Photo of Andra Opalinski

Andra S. Opalinski, Ph.D., lead author and an assistant professor in FAU’s Christine E. Lynn College of Nursing.

The researchers found that the decisions on what foods were served were made primarily by staff and volunteers. Faith community staff considered the “preparation time” and “taste preference of the children” as key factors in determining what foods are served. Given the identification of cost as a key factor in decisions on foods served at faith communities, the limited provisions of fruits and vegetables, which are among the most expensive items in the grocery store, was not surprising to the researchers. No whole‐grain foods were served with the reasons most likely related to perceived taste preferences of children by the faith community staff.

“Our study aligns with expanding public health efforts to identify and improve child nutrition in settings beyond schools and child‐care facilities and into other sites where children are in attendance,” said Opalinski. “Such changes are particularly important given the associations between poor diet and chronic disease risk and the influences that faith communities have on their congregation and child health.”

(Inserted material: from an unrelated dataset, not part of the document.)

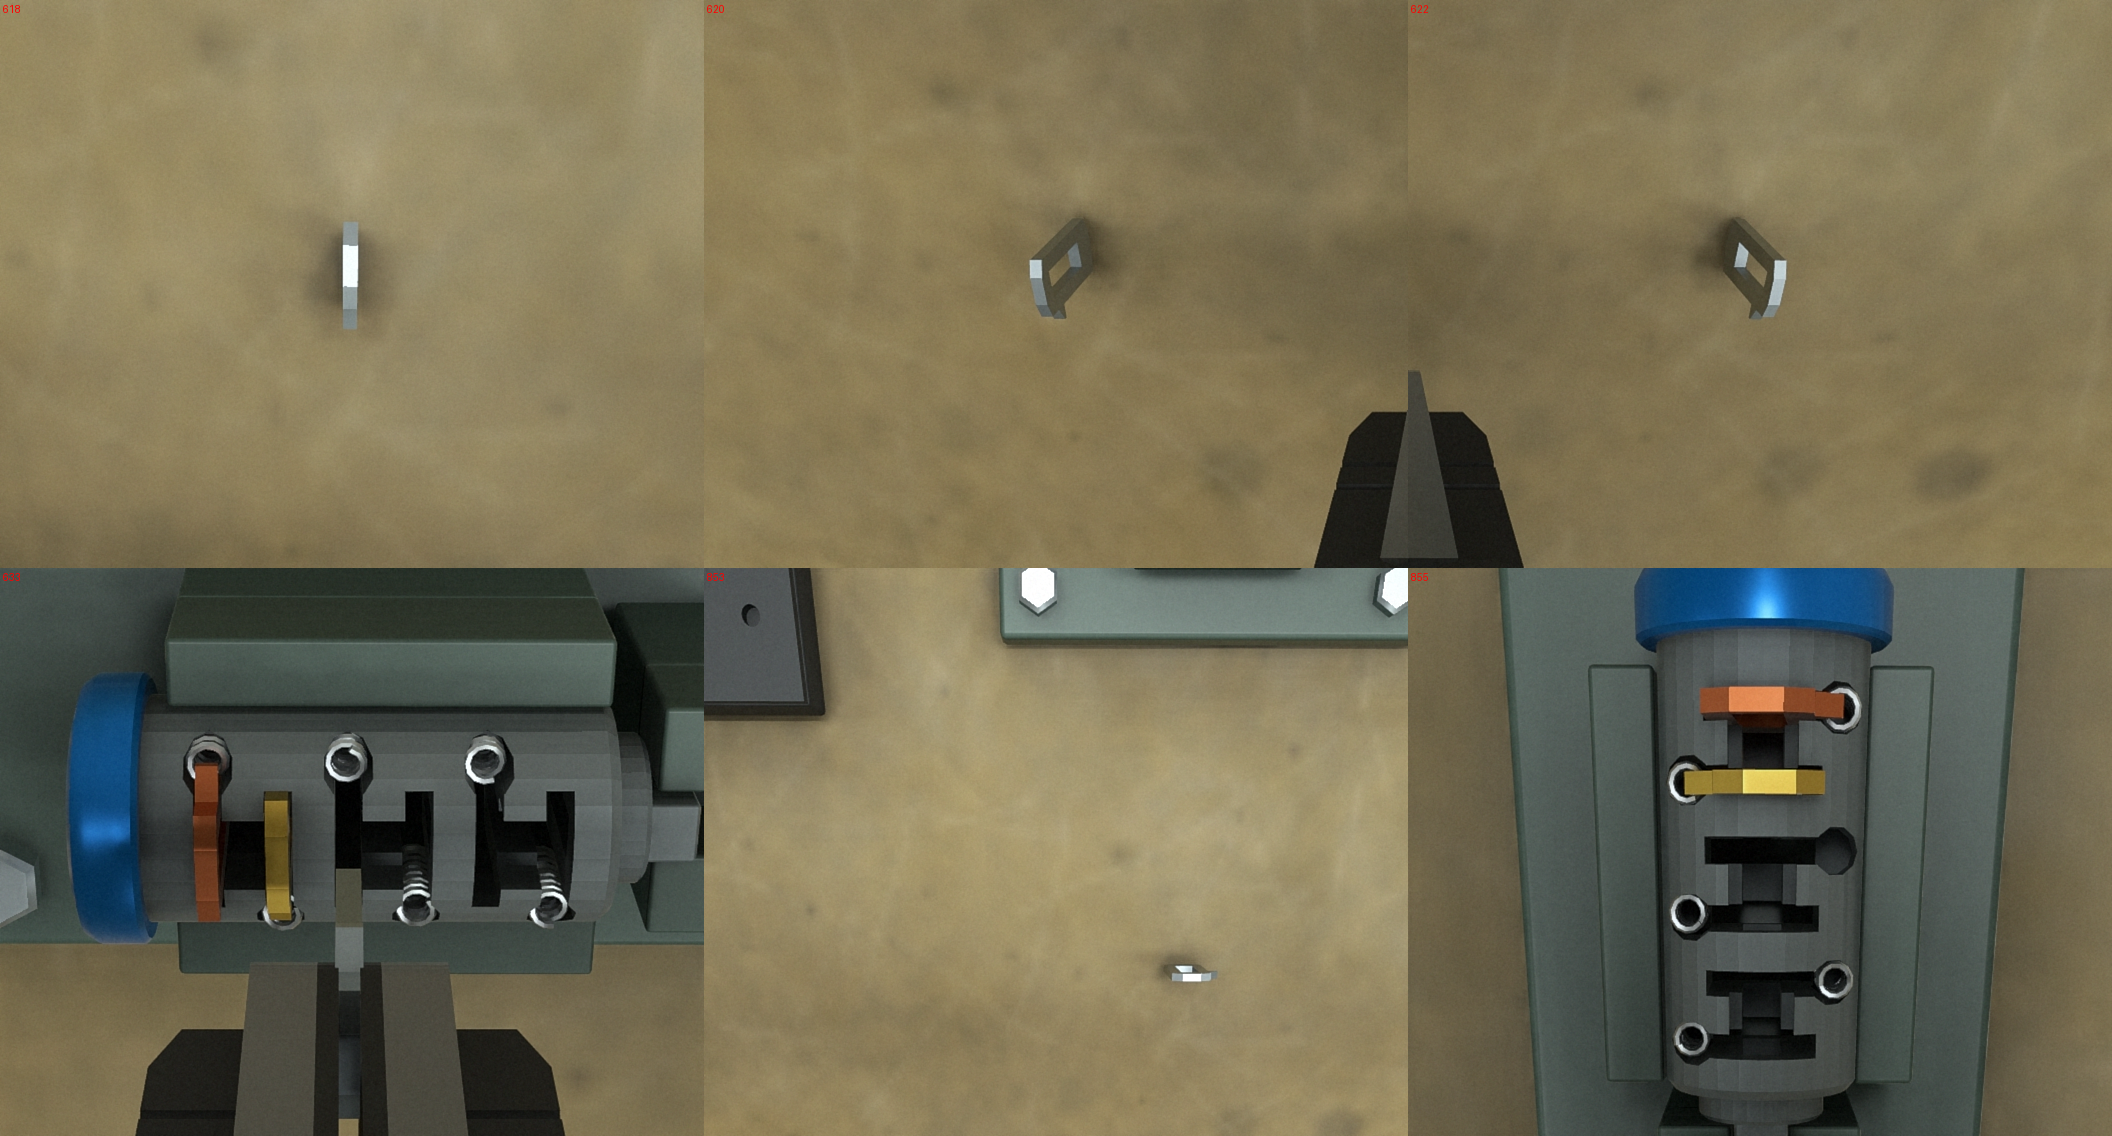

For the study, which took place within a large three-county region in South Florida, all documented foods and beverages, categorized by food group, were entered into a nutrition analysis software program and analyzed for mean energy, fat, saturated fat, sugar and sodium contents. The nutrition analysis software program, widely used for research studies, has an extensive food and nutrient database of more than 100,000 foods.

“Although this study is not specifically about faith and health, it contributes to the growing body of research on the importance of faith communities and religious institutions and practices in health behaviors and outcomes. This study is particularly unique because it examines the intersectionality of nutrition and sociocultural influences — including typical food preferences offered at faith community gatherings — on physical health outcomes,” said Safiya George, Ph.D., dean of FAU’s Christine E. Lynn College of Nursing. “My public health colleagues, Drs. Ken Resnicow and Colleen DiIorio, conducted a church-based study, Healthy Body Healthy Spirit, many years ago to improve fruit and vegetable intake and physical activity in adults. The current study by our FAU College of Nursing faculty is particularly important since childhood obesity remains a huge issue and a national priority and is largely understudied.”